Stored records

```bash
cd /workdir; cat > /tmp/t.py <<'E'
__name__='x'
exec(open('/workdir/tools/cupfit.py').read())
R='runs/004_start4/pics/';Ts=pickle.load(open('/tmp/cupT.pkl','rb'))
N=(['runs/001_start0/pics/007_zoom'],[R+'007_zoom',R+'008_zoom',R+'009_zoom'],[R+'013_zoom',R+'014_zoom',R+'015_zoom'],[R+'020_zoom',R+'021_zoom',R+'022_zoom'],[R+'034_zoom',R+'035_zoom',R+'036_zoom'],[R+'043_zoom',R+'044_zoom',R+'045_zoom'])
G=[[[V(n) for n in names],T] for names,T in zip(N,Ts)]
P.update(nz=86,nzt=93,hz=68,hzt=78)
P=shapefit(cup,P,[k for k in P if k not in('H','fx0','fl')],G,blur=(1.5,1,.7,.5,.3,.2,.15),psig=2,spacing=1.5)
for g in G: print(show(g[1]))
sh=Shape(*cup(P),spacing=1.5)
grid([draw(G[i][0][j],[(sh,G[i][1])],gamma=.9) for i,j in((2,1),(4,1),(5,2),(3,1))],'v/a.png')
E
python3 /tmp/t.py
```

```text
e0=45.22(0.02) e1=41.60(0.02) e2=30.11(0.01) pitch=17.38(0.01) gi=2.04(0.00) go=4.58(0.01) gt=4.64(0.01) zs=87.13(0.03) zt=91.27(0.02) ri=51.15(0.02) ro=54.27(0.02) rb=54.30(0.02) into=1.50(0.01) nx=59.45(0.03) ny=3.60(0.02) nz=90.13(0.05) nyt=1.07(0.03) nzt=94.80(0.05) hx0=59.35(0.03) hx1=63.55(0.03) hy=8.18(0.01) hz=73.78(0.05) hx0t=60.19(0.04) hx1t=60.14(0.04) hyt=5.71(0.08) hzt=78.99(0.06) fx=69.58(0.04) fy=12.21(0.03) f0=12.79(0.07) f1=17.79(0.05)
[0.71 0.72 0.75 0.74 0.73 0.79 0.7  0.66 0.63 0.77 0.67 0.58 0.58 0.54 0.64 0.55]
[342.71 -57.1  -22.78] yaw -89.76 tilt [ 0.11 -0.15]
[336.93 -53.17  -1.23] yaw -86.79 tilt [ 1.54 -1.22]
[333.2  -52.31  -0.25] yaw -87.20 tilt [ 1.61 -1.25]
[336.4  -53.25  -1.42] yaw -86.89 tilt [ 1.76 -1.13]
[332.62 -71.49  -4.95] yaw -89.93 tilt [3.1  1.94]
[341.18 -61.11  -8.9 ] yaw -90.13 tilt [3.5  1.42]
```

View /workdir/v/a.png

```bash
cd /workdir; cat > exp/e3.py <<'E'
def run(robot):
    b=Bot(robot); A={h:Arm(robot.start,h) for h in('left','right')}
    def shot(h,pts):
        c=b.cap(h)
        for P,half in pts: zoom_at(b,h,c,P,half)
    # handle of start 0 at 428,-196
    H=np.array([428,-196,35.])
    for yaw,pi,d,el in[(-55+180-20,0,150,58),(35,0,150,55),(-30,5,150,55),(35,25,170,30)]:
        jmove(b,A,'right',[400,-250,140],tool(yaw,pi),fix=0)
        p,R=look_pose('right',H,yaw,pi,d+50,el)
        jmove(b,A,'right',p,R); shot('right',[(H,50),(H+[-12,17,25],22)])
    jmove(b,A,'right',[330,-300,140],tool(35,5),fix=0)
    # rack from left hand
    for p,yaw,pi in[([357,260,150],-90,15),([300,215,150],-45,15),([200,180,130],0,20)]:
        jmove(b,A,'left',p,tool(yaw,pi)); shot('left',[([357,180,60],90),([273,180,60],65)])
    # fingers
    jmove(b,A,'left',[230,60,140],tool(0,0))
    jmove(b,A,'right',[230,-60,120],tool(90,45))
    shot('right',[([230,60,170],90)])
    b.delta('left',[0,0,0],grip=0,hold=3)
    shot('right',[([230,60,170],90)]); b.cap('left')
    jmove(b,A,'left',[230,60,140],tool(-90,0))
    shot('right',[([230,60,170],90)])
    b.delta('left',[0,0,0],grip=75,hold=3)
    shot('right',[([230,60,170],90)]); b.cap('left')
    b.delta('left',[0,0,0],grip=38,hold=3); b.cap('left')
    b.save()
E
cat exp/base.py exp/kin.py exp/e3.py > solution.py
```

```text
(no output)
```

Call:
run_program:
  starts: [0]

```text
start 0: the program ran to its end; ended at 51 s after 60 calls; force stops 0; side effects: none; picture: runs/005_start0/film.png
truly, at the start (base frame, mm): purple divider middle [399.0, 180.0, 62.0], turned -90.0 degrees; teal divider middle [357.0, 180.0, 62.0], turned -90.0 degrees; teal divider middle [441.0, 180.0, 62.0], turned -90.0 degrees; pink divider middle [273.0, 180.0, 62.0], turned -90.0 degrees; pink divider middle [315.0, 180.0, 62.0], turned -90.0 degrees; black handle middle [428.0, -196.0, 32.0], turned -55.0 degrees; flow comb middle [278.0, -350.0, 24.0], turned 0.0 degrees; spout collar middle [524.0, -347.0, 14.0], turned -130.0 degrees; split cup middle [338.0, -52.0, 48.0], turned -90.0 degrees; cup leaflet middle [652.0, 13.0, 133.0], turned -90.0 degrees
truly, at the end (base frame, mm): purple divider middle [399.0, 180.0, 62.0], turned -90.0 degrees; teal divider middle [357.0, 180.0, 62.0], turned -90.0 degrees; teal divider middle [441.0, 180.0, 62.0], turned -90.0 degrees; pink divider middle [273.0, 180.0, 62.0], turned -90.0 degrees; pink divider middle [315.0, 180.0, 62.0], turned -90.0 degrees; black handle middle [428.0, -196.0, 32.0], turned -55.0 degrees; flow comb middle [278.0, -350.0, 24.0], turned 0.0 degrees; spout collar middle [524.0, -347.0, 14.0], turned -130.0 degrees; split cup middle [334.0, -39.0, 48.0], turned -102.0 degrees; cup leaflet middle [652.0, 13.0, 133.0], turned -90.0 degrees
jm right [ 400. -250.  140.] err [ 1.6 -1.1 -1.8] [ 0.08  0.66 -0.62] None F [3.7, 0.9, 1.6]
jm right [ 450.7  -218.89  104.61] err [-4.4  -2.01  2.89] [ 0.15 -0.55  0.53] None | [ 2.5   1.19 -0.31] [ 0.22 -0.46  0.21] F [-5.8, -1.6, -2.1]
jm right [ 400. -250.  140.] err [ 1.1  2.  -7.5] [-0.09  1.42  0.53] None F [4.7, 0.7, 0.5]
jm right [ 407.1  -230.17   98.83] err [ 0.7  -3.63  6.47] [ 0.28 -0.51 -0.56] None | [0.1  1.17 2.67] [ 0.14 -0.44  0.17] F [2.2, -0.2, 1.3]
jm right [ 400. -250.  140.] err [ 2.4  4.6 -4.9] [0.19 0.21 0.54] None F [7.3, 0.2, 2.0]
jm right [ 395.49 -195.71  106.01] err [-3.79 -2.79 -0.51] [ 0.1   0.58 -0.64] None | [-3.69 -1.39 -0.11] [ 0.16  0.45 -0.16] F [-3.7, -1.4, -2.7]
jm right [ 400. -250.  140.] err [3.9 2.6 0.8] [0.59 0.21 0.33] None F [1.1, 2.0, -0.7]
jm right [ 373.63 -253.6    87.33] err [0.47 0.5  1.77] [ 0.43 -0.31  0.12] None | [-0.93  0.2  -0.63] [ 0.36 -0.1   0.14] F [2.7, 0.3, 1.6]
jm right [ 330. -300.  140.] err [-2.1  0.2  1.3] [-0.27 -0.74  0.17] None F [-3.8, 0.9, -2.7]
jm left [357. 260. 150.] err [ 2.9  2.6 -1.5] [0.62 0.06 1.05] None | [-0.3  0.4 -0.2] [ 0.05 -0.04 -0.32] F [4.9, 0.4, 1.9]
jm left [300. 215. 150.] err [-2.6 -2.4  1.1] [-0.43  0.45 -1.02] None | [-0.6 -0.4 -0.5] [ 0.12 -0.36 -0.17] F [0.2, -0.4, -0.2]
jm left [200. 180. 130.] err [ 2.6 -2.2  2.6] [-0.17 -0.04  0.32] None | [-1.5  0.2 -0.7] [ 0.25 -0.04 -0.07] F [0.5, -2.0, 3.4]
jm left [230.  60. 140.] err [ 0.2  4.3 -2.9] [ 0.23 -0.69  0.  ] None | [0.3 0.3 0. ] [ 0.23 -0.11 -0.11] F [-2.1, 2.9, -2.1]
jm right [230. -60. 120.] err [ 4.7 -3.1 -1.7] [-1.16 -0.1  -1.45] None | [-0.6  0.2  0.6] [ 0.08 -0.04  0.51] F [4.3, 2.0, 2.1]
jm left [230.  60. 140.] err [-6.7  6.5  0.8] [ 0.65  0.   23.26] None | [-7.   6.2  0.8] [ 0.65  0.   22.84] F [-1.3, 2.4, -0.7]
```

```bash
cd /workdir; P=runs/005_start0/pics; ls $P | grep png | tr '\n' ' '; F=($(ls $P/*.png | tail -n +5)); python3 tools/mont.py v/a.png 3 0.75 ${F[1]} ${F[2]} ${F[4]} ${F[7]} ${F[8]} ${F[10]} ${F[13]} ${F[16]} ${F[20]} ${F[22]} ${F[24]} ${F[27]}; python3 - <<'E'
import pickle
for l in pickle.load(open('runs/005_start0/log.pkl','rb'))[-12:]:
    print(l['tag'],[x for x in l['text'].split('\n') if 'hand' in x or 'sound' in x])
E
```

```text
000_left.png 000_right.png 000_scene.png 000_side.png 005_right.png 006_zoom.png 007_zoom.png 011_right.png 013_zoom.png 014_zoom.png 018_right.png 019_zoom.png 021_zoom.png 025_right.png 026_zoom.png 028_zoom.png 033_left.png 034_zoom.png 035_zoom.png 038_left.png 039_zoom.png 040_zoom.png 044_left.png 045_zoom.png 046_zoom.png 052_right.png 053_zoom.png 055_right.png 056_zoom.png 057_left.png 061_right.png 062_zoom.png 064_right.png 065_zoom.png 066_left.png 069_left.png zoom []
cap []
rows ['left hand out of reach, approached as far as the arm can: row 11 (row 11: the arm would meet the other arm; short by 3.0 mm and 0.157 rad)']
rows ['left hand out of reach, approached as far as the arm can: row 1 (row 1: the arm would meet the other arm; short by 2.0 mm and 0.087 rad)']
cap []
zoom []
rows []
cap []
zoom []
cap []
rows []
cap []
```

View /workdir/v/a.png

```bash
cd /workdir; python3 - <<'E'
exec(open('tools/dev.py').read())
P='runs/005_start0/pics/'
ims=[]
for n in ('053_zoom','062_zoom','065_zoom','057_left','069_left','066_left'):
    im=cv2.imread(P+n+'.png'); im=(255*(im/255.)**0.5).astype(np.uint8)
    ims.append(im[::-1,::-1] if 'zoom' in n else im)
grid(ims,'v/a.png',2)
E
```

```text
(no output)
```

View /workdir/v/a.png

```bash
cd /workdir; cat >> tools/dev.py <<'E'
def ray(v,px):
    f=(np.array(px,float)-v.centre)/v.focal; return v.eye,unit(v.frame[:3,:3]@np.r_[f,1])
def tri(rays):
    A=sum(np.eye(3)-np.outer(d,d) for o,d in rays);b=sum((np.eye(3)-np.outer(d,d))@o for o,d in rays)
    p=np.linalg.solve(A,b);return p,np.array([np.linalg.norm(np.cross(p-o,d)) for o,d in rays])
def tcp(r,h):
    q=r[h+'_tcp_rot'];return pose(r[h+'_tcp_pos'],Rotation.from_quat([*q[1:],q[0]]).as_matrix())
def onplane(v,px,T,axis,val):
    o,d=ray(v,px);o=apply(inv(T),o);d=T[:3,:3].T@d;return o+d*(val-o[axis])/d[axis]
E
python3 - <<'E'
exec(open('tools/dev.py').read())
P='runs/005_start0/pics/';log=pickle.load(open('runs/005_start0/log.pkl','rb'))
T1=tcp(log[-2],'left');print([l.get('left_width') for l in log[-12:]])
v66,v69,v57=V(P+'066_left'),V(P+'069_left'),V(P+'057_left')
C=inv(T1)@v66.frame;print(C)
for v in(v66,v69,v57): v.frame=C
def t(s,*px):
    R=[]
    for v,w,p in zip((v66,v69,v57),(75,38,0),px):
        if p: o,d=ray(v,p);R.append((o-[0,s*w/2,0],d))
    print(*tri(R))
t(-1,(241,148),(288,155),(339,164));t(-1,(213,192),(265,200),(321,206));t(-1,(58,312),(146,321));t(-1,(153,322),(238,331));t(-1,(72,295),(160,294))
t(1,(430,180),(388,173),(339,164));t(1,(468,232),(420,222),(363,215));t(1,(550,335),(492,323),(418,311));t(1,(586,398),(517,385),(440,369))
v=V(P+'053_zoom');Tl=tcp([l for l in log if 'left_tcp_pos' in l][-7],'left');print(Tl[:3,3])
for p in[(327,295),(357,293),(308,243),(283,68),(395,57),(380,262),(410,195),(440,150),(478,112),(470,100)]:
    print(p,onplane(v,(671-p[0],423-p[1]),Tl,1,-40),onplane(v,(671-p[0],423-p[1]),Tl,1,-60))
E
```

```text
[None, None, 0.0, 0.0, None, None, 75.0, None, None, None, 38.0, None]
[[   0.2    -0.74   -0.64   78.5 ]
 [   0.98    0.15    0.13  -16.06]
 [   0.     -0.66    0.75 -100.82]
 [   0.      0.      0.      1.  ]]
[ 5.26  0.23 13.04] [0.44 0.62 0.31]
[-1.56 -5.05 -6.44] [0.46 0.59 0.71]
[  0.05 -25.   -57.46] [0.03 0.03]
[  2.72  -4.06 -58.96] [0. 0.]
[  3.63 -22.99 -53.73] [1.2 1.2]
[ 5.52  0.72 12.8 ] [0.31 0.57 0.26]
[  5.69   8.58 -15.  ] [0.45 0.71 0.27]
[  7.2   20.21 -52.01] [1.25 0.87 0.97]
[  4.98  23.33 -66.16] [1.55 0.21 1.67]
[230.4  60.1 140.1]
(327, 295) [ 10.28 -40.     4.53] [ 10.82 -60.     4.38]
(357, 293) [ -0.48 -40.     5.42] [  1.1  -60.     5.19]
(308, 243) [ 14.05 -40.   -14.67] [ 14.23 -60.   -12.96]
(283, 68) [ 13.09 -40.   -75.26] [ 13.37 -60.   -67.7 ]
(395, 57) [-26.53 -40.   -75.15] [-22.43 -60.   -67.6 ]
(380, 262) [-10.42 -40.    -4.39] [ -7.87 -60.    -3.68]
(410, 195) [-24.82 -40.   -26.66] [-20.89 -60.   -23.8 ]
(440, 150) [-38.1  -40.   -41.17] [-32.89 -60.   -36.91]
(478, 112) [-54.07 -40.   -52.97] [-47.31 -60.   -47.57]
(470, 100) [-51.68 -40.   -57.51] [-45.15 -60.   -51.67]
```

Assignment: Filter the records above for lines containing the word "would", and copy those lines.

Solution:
rows ['left hand out of reach, approached as far as the arm can: row 11 (row 11: the arm would meet the other arm; short by 3.0 mm and 0.157 rad)']
rows ['left hand out of reach, approached as far as the arm can: row 1 (row 1: the arm would meet the other arm; short by 2.0 mm and 0.087 rad)']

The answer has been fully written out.